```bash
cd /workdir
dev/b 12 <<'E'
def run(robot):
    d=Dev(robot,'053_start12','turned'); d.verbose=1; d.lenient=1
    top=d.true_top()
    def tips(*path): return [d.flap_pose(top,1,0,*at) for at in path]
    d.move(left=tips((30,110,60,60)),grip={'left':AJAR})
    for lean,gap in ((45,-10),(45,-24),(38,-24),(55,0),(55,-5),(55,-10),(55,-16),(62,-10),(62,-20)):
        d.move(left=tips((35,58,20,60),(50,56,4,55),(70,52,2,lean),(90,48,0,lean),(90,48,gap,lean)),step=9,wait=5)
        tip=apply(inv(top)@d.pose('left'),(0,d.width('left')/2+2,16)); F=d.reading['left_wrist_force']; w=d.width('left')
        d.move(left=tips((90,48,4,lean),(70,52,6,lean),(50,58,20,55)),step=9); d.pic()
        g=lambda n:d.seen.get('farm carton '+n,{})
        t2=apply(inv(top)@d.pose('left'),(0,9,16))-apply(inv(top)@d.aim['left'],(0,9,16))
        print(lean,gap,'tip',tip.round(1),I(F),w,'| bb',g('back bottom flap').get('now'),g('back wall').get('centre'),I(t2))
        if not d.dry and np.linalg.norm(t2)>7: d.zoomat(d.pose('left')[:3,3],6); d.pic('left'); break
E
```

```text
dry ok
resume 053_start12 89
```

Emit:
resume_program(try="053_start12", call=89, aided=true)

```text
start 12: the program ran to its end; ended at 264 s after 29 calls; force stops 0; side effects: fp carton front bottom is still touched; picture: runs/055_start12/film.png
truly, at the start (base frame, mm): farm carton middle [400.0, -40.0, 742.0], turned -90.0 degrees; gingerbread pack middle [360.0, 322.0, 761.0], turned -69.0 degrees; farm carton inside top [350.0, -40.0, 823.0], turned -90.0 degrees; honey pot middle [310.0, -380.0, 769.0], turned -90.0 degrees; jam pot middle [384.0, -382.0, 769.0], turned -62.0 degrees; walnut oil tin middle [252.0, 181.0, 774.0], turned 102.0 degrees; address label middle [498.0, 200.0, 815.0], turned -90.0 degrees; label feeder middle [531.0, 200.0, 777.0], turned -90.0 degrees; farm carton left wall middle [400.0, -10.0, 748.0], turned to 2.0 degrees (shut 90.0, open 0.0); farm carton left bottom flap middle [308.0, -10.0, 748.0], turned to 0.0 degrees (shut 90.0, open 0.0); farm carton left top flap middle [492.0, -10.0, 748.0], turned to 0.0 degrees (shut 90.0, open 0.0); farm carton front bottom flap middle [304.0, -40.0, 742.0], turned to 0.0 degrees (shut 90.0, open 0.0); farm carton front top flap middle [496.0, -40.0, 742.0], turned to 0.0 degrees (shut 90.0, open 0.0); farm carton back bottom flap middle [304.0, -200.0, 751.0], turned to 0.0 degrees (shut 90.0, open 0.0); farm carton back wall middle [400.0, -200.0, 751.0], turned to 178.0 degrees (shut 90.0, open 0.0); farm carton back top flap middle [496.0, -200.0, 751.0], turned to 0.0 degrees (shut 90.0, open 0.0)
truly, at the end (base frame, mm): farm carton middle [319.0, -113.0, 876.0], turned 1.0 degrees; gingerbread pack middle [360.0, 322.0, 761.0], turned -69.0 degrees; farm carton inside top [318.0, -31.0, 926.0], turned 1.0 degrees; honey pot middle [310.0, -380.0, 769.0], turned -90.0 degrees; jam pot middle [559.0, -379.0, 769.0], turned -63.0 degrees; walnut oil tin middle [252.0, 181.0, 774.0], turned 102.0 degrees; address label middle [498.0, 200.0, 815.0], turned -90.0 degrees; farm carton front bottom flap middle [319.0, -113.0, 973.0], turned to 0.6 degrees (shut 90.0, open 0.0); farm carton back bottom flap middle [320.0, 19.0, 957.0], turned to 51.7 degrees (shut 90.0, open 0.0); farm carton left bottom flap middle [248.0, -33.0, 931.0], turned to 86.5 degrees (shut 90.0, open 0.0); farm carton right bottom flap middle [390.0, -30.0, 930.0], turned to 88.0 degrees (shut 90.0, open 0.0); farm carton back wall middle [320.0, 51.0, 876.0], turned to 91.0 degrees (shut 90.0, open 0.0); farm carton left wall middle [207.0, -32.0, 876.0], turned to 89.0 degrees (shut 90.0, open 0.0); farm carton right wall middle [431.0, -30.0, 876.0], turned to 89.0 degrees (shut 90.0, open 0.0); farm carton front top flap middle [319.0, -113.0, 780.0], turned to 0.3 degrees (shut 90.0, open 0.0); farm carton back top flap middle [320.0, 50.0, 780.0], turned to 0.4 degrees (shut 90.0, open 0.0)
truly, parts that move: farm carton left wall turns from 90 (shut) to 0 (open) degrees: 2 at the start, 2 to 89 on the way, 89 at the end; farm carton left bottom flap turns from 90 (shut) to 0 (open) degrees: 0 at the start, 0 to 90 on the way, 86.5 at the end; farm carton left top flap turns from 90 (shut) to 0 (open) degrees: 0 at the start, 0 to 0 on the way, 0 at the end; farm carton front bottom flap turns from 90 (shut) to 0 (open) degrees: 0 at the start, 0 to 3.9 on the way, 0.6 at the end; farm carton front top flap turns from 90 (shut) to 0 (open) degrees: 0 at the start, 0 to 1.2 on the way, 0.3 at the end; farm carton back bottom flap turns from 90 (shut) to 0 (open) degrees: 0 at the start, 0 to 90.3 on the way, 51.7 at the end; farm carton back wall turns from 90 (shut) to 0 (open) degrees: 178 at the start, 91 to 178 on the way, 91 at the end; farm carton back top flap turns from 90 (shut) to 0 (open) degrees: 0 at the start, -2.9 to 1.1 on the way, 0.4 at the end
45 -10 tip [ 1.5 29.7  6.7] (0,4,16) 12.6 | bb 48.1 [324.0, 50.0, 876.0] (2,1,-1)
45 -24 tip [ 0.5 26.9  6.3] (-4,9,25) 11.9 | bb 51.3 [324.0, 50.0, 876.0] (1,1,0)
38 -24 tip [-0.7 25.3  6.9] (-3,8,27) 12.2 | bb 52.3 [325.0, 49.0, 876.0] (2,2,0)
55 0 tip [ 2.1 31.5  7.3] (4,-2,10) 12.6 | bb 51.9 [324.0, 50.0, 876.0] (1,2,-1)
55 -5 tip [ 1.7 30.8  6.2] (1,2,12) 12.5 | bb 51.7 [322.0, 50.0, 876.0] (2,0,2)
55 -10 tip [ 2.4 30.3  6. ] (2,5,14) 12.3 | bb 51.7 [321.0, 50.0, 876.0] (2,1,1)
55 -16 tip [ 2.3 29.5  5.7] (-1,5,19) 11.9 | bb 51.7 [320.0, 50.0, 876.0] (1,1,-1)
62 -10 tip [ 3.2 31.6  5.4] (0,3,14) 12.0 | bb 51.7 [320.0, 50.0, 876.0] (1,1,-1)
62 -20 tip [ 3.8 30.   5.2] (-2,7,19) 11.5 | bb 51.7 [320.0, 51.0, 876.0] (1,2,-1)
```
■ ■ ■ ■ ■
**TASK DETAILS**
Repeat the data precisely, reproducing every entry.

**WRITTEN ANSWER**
```bash
cd /workdir
dev/b 12 <<'E'
def run(robot):
    d=Dev(robot,'053_start12','turned'); d.verbose=1; d.lenient=1
    top=d.true_top()
    def tips(*path): return [d.flap_pose(top,1,0,*at) for at in path]
    d.move(left=tips((30,110,60,60)),grip={'left':AJAR})
    for lean,gap in ((45,-10),(45,-24),(38,-24),(55,0),(55,-5),(55,-10),(55,-16),(62,-10),(62,-20)):
        d.move(left=tips((35,58,20,60),(50,56,4,55),(70,52,2,lean),(90,48,0,lean),(90,48,gap,lean)),step=9,wait=5)
        tip=apply(inv(top)@d.pose('left'),(0,d.width('left')/2+2,16)); F=d.reading['left_wrist_force']; w=d.width('left')
        d.move(left=tips((90,48,4,lean),(70,52,6,lean),(50,58,20,55)),step=9); d.pic()
        g=lambda n:d.seen.get('farm carton '+n,{})
        t2=apply(inv(top)@d.pose('left'),(0,9,16))-apply(inv(top)@d.aim['left'],(0,9,16))
        print(lean,gap,'tip',tip.round(1),I(F),w,'| bb',g('back bottom flap').get('now'),g('back wall').get('centre'),I(t2))
        if not d.dry and np.linalg.norm(t2)>7: d.zoomat(d.pose('left')[:3,3],6); d.pic('left'); break
E
```

```text
dry ok
resume 053_start12 89
```

Emit:
resume_program(try="053_start12", call=89, aided=true)

```text
start 12: the program ran to its end; ended at 264 s after 29 calls; force stops 0; side effects: fp carton front bottom is still touched; picture: runs/055_start12/film.png
truly, at the start (base frame, mm): farm carton middle [400.0, -40.0, 742.0], turned -90.0 degrees; gingerbread pack middle [360.0, 322.0, 761.0], turned -69.0 degrees; farm carton inside top [350.0, -40.0, 823.0], turned -90.0 degrees; honey pot middle [310.0, -380.0, 769.0], turned -90.0 degrees; jam pot middle [384.0, -382.0, 769.0], turned -62.0 degrees; walnut oil tin middle [252.0, 181.0, 774.0], turned 102.0 degrees; address label middle [498.0, 200.0, 815.0], turned -90.0 degrees; label feeder middle [531.0, 200.0, 777.0], turned -90.0 degrees; farm carton left wall middle [400.0, -10.0, 748.0], turned to 2.0 degrees (shut 90.0, open 0.0); farm carton left bottom flap middle [308.0, -10.0, 748.0], turned to 0.0 degrees (shut 90.0, open 0.0); farm carton left top flap middle [492.0, -10.0, 748.0], turned to 0.0 degrees (shut 90.0, open 0.0); farm carton front bottom flap middle [304.0, -40.0, 742.0], turned to 0.0 degrees (shut 90.0, open 0.0); farm carton front top flap middle [496.0, -40.0, 742.0], turned to 0.0 degrees (shut 90.0, open 0.0); farm carton back bottom flap middle [304.0, -200.0, 751.0], turned to 0.0 degrees (shut 90.0, open 0.0); farm carton back wall middle [400.0, -200.0, 751.0], turned to 178.0 degrees (shut 90.0, open 0.0); farm carton back top flap middle [496.0, -200.0, 751.0], turned to 0.0 degrees (shut 90.0, open 0.0)
truly, at the end (base frame, mm): farm carton middle [319.0, -113.0, 876.0], turned 1.0 degrees; gingerbread pack middle [360.0, 322.0, 761.0], turned -69.0 degrees; farm carton inside top [318.0, -31.0, 926.0], turned 1.0 degrees; honey pot middle [310.0, -380.0, 769.0], turned -90.0 degrees; jam pot middle [559.0, -379.0, 769.0], turned -63.0 degrees; walnut oil tin middle [252.0, 181.0, 774.0], turned 102.0 degrees; address label middle [498.0, 200.0, 815.0], turned -90.0 degrees; farm carton front bottom flap middle [319.0, -113.0, 973.0], turned to 0.6 degrees (shut 90.0, open 0.0); farm carton back bottom flap middle [320.0, 19.0, 957.0], turned to 51.7 degrees (shut 90.0, open 0.0); farm carton left bottom flap middle [248.0, -33.0, 931.0], turned to 86.5 degrees (shut 90.0, open 0.0); farm carton right bottom flap middle [390.0, -30.0, 930.0], turned to 88.0 degrees (shut 90.0, open 0.0); farm carton back wall middle [320.0, 51.0, 876.0], turned to 91.0 degrees (shut 90.0, open 0.0); farm carton left wall middle [207.0, -32.0, 876.0], turned to 89.0 degrees (shut 90.0, open 0.0); farm carton right wall middle [431.0, -30.0, 876.0], turned to 89.0 degrees (shut 90.0, open 0.0); farm carton front top flap middle [319.0, -113.0, 780.0], turned to 0.3 degrees (shut 90.0, open 0.0); farm carton back top flap middle [320.0, 50.0, 780.0], turned to 0.4 degrees (shut 90.0, open 0.0)
truly, parts that move: farm carton left wall turns from 90 (shut) to 0 (open) degrees: 2 at the start, 2 to 89 on the way, 89 at the end; farm carton left bottom flap turns from 90 (shut) to 0 (open) degrees: 0 at the start, 0 to 90 on the way, 86.5 at the end; farm carton left top flap turns from 90 (shut) to 0 (open) degrees: 0 at the start, 0 to 0 on the way, 0 at the end; farm carton front bottom flap turns from 90 (shut) to 0 (open) degrees: 0 at the start, 0 to 3.9 on the way, 0.6 at the end; farm carton front top flap turns from 90 (shut) to 0 (open) degrees: 0 at the start, 0 to 1.2 on the way, 0.3 at the end; farm carton back bottom flap turns from 90 (shut) to 0 (open) degrees: 0 at the start, 0 to 90.3 on the way, 51.7 at the end; farm carton back wall turns from 90 (shut) to 0 (open) degrees: 178 at the start, 91 to 178 on the way, 91 at the end; farm carton back top flap turns from 90 (shut) to 0 (open) degrees: 0 at the start, -2.9 to 1.1 on the way, 0.4 at the end
45 -10 tip [ 1.5 29.7  6.7] (0,4,16) 12.6 | bb 48.1 [324.0, 50.0, 876.0] (2,1,-1)
45 -24 tip [ 0.5 26.9  6.3] (-4,9,25) 11.9 | bb 51.3 [324.0, 50.0, 876.0] (1,1,0)
38 -24 tip [-0.7 25.3  6.9] (-3,8,27) 12.2 | bb 52.3 [325.0, 49.0, 876.0] (2,2,0)
55 0 tip [ 2.1 31.5  7.3] (4,-2,10) 12.6 | bb 51.9 [324.0, 50.0, 876.0] (1,2,-1)
55 -5 tip [ 1.7 30.8  6.2] (1,2,12) 12.5 | bb 51.7 [322.0, 50.0, 876.0] (2,0,2)
55 -10 tip [ 2.4 30.3  6. ] (2,5,14) 12.3 | bb 51.7 [321.0, 50.0, 876.0] (2,1,1)
55 -16 tip [ 2.3 29.5  5.7] (-1,5,19) 11.9 | bb 51.7 [320.0, 50.0, 876.0] (1,1,-1)
62 -10 tip [ 3.2 31.6  5.4] (0,3,14) 12.0 | bb 51.7 [320.0, 50.0, 876.0] (1,1,-1)
62 -20 tip [ 3.8 30.   5.2] (-2,7,19) 11.5 | bb 51.7 [320.0, 51.0, 876.0] (1,2,-1)
```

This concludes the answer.